Chapter 1: Modelling Power System Components

Development of Modern Power System - A Brief Historical Preview

The development of the modern day electrical energy system took a few centuries. Prior to 1800, scientists like William Gilbert, C. A. de Coulomb, Luigi Galvani, Benjamin Franklin, Alessandro Volta etc. worked on electric and magnetic field principles. However, none of them had any application in mind. They also probably did not realize that their work will lead to such an exciting engineering innovation. They were just motivated by the intellectual curiosity.

Between 1800 and 1810 commercial gas companies were formed - first in Europe and then in North America. Around the same time with the research efforts of scientists like Sir Humphrey Davy, Andre Ampere, George Ohm and Karl Gauss the exciting possibilities of the use of electrical energy started to dawn upon the scientific community.

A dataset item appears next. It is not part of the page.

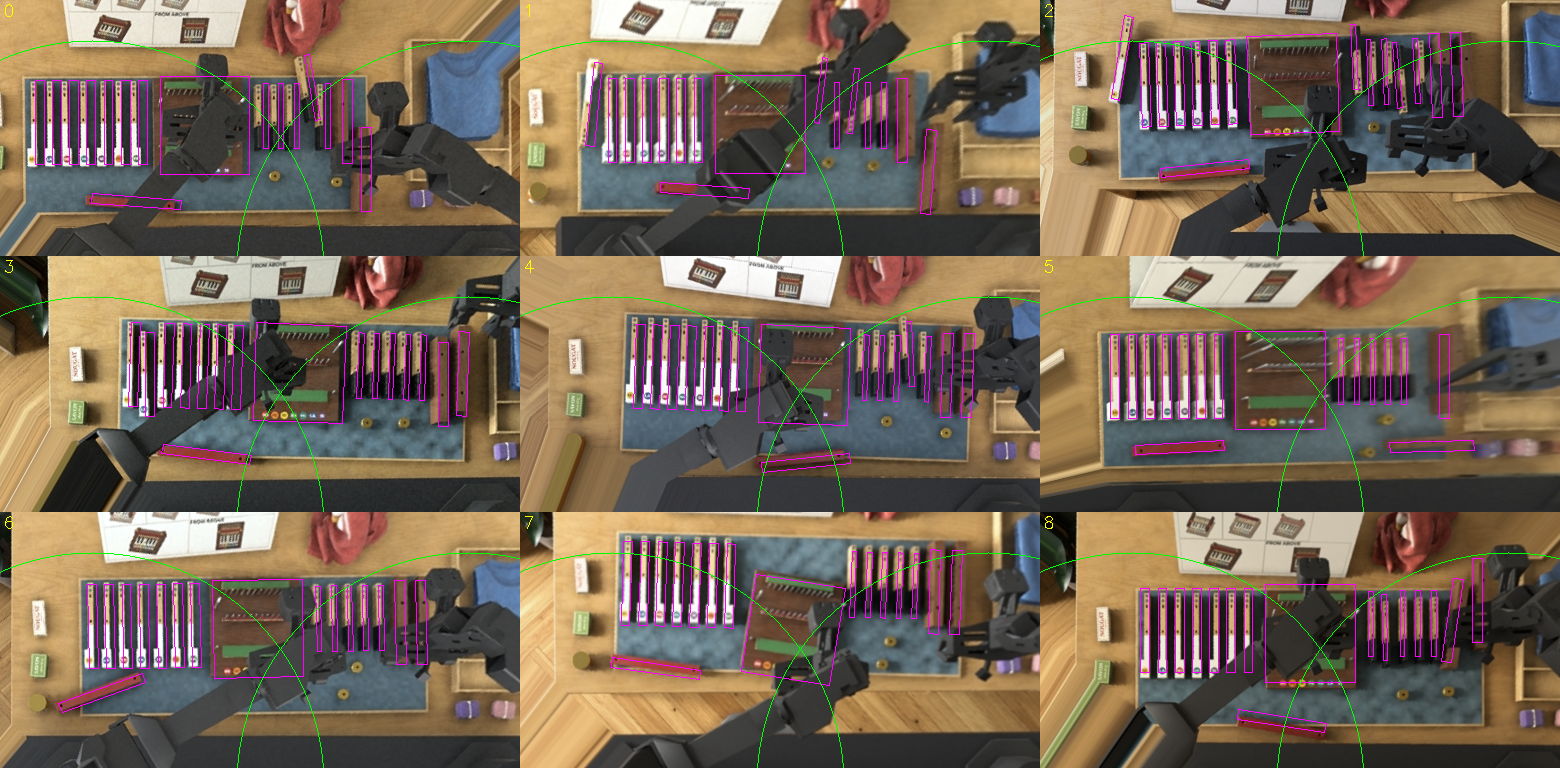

In England, Michael Faraday worked on his induction principle between 1821 and 1831. The modern world owes a lot to this genius. Faraday subsequently used his induction principle to build a machine to generate voltage. Around the same time American engineer Joseph Henry also worked independently on the induction principle and applied his work on electromagnets and telegraphs.

For about three decades between 1840 and 1870 engineers like Charles Wheatstone, Alfred Varley, Siemens brothers Werner and Carl etc. built primitive generators using the induction principle. It was also observed around the same time that when current carrying carbon electrodes were drawn apart, brilliant electric arcs were formed. The commercialization of arc lighting took place in the decade of 1870s. The arc lamps were used in lighthouses and streets and rarely indoor due to high intensity of these lights. Gas was still used for domestic lighting. It was also used for street lighting in many cities.

From early 1800 it was noted that a current carrying conductor could be heated to the point of incandescent. Therefore the idea of using this principle was very tempting and attracted attention. However the incandescent materials burnt very quickly to be of any use. To prevent them from burning they were fitted inside either vacuum globes or globes filled with inert gas. In October 1879 Thomas Alva Edison lighted a glass bulb with a carbonized cotton thread filament in a vacuum enclosed space. This was the first electric bulb that glowed for 44 hours before burning out. Edison himself improved the design of the lamp later and also proposed a new generator design.

The Pearl Street power station in New York City was established in 1882 to sell electric energy for incandescent lighting. The system was direct current three-wire, 220/110 V and supplied Edison lamps for a total power requirement of 30 kW.

The only objective of the early power companies was illumination. However we can easily visualize that this would have resulted in the under utilization of resources. The lighting load peaks in the evening and by midnight it reduces drastically. It was then obvious to the power companies that an elaborate and expensive set up would lay idle for a major amount of time. This provided incentive enough to improve upon the design of electric motors to make them commercially viable. The motors became popular very quickly and were used in many applications. With this the electric energy era really and truly started.

However with the increase in load large voltage and unacceptable drops were experienced, especially at points that were located far away from the generating stations due to poor voltage regulation capabilities of the existing dc networks. One approach was to transmit power at higher voltages while consuming it at lower voltages. This led to the development of the alternating current.

In 1890s the newly formed Westinghouse Company experimented with the new form of electricity, the alternating current. This was called alternating current since the current changed direction in synchronism with the generator rotation. Westinghouse Company was lucky to have Serbian engineer Nicola Tesla with them. He not only invented polyphase induction motor but also conceived the entire polyphase electrical power system. He however had to face severe objection from Edison and his General Electric Company who were the proponents of dc. The ensuing battle between ac and dc was won by ac due to the following factors:

  • Transformers could boost ac voltage for transmission and could step it down for distribution.
  • The construction of ac generators was simpler.
  • The construction of ac motors was simpler. Moreover they were more robust and cheaper than the dc motors even though not very sophisticated.

With the advent of ac technology the electric power could reach more and more people. Also size of the generators started increasing and transmission level voltages started increasing. The modern day system contains hundreds of generators and thousands of buses and is a large interconnected network.